What is the english word for
..the other activity in the restroom when you spend more time than pissing and requires tissues afterward to clean it? Poop? What is the formal word? I work with many english speaking expatriates but I never learn this word, nor in english books/magazines/movies/tv shows etc.
gundala
January 25th, 2006 8:28pm
HI JOSEPH
muppet
January 25th, 2006 8:29pm
Actually, it is something that is not polite to talk about, so there is no formal word, only euphemisms.
If you need to ask for directions, it is "I need to visit the lavatory (Britain) or bathroom/restroom (USA)".
Ian Boys
January 25th, 2006 8:33pm
Well it's an outright lie to say that there is no proper word, which is "defecate" or "evacuate" but this OP is almost certainly Joseph.
muppet
January 25th, 2006 8:34pm
That's something we have *many* words for. In polite conversation you'd not mention any of them, though, and not even make any direct reference to any sort of toilet activity if you can avoid it; in ascending order of vulgarity (i.e. least rude to rudest) here are a few samples:
Polite(ish):
"Going to use the facilities."
"Going to use the convenience."
A bit crude:
"Going to the lavatory/toilet/bathroom/restroom."
Crude:
"Do a number 2."
"Drop the babies off at the pool."
"Pinch one off."
"Lay some little brown fish."
Rude:
"Take a dump/crap."
Offensive:
"Have a shit."
Thanks for the explanation.
Muppet, I'm not Joseph. I'm another lurker from JOS forums.
gundala
January 25th, 2006 8:39pm
If formal=polite, then defecate isn't it. If formal=technical, then OK. But in a foreign country, you would not ask your hosts where you can go to defecate.
Ian Boys
January 25th, 2006 8:39pm
Formal = technical around these parts, Ian. As in, formally documented.
You folks use formal to mean polite, I guess.
muppet
January 25th, 2006 8:40pm
So if you go to a "formal dinner", it's technical? You crazy Americans!
'formal word for...' and 'formal dinner' are entirely different constructs, which you know, and you're not funny, you insufferable, Jesus-bearded, pervert.
muppet
January 25th, 2006 8:44pm
'formal word for' equals 'polite word for' everywhere in the world except inside muppet's brain. That's why muppet is such an apposite handle. It fits the personality to a tee.
Ian Boys
January 25th, 2006 8:48pm
"actually, it is something that is not polite to talk about,"
seriously Ian. are you *aware* that you have no sense of humour whatsoever?

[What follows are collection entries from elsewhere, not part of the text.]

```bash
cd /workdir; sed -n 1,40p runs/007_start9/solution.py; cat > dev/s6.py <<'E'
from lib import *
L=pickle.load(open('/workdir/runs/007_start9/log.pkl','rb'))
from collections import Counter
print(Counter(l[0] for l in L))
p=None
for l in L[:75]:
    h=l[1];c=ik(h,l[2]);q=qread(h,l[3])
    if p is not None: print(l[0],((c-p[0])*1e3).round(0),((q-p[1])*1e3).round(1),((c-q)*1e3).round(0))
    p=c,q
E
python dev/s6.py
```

I mean, not only is the OP clearly trying to yank someones chain (yours as it turns out), but also.....
ah, sod it.
FullNameRequired
January 25th, 2006 8:50pm
99.9% of the time, when someone says "formal {word | speech | form of address | etc.}" they mean "polite". Doesn't matter where you come from...
"I'm giving a formal speech after dinner."
"The Pope should be formally addressed as 'you in the funny hat'."
"In French, there are two forms of the second-person singular personal pronoun; 'tu' is informal, and 'vous' is formal."
And so on.
I've never noticed it before but Ian and Allan are very much alike.
They should start a furniture company.
muppet
January 25th, 2006 8:51pm
This whole topic makes me wanna take a shit.